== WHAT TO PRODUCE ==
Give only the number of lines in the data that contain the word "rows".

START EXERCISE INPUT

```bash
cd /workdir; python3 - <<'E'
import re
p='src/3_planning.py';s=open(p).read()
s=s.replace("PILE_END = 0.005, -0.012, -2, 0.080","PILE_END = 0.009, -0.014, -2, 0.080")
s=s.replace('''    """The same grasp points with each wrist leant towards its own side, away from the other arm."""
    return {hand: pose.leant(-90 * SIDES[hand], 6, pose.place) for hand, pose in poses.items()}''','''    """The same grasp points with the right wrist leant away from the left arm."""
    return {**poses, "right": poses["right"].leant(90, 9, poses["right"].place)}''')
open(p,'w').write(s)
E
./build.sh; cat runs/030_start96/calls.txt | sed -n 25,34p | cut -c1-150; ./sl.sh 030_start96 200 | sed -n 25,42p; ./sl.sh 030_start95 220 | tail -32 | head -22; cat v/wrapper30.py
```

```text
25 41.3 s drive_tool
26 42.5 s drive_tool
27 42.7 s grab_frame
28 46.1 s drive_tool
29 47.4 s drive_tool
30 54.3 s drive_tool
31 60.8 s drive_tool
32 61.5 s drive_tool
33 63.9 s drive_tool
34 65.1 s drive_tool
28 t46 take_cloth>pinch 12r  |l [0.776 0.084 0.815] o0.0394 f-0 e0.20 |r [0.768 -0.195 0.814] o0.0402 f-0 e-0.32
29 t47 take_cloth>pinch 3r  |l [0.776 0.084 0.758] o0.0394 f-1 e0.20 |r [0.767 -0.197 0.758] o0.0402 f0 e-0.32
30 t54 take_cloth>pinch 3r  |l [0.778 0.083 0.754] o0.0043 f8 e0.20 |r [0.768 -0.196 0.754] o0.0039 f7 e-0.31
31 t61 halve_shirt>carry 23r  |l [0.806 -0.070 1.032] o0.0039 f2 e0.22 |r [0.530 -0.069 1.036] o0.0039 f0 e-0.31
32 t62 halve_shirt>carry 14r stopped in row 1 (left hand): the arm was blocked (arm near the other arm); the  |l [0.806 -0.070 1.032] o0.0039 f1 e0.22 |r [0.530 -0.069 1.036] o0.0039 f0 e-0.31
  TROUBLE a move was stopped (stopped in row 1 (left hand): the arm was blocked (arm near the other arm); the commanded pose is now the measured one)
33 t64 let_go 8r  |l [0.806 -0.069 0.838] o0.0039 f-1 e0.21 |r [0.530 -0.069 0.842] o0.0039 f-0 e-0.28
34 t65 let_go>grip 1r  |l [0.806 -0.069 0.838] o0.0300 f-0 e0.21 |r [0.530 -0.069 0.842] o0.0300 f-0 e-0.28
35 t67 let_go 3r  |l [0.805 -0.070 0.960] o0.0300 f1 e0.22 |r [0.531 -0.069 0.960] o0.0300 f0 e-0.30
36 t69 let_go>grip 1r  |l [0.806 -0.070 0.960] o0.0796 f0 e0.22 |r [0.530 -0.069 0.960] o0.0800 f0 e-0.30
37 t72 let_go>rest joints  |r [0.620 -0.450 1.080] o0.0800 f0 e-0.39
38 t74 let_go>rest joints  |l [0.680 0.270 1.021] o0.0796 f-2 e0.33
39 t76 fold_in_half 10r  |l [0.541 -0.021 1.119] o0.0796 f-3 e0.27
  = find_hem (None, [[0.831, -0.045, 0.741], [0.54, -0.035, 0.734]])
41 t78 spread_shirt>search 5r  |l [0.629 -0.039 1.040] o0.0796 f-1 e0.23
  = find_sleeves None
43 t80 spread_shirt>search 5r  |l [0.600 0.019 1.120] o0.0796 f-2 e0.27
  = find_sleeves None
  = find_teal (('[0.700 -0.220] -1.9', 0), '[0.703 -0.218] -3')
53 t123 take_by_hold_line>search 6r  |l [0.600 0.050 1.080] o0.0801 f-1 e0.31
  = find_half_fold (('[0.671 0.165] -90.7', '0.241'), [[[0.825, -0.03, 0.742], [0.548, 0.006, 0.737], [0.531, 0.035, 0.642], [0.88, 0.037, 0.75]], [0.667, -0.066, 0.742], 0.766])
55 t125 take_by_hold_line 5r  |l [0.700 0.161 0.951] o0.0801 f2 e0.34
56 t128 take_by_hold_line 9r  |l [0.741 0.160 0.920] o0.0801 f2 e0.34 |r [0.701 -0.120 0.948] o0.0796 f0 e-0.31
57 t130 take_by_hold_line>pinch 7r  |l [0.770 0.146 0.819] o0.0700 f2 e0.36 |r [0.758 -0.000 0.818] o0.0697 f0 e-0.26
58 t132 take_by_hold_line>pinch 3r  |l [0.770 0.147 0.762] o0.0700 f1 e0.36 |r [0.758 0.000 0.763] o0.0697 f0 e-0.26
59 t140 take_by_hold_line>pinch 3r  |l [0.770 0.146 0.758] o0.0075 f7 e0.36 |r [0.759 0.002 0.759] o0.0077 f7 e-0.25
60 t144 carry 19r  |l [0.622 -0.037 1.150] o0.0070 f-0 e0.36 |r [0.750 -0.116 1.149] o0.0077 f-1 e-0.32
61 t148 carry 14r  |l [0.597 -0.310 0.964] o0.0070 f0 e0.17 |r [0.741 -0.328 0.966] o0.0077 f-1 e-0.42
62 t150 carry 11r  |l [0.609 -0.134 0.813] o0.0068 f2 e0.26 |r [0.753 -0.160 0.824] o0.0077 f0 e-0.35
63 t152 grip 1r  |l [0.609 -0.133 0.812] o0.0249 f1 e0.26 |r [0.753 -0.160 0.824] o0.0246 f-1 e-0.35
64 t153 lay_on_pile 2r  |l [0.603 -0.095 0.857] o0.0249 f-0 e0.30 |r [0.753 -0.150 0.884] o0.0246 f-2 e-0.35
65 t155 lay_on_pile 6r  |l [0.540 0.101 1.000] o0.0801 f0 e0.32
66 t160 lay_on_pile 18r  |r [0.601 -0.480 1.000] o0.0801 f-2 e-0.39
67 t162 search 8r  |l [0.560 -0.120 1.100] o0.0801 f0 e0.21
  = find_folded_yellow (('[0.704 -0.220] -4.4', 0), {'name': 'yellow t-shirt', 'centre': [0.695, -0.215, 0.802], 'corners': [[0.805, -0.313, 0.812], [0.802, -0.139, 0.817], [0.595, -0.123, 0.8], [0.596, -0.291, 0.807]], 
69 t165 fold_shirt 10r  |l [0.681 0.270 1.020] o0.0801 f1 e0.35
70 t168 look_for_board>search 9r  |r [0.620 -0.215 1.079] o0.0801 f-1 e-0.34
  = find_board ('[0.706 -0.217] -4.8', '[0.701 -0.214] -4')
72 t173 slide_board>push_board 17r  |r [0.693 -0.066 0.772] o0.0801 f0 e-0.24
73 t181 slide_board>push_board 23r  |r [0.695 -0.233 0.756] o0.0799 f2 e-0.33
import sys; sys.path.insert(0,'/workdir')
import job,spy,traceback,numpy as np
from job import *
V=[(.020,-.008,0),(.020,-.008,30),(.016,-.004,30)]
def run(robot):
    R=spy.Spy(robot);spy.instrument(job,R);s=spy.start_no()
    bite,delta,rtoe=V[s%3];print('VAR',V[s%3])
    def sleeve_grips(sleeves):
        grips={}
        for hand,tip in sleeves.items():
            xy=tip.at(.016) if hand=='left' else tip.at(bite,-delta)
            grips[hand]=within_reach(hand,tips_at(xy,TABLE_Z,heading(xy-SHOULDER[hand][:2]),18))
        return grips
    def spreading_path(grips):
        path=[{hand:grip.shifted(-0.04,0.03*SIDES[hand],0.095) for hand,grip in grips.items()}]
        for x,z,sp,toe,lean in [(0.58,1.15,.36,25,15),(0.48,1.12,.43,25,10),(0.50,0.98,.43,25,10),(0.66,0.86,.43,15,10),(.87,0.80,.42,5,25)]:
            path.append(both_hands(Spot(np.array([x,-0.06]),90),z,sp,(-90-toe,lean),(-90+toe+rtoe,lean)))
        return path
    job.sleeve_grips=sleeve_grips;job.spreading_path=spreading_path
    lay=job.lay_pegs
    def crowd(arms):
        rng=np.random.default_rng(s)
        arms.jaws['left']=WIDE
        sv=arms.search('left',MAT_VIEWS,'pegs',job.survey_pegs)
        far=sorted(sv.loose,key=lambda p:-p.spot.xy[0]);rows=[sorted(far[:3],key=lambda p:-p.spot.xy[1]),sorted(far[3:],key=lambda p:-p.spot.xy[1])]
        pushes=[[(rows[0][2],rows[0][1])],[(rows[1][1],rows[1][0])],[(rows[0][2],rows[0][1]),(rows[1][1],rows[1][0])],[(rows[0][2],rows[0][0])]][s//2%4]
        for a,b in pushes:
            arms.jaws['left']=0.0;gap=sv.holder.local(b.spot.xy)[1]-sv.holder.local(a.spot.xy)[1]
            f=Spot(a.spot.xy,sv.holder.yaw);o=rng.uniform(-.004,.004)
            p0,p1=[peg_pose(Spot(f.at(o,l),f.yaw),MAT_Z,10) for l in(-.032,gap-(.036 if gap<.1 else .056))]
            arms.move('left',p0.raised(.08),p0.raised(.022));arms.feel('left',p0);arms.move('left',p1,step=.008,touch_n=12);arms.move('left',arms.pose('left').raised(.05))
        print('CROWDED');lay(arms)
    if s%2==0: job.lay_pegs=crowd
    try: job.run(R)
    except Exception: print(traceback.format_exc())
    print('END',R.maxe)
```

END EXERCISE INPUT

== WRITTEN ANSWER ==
2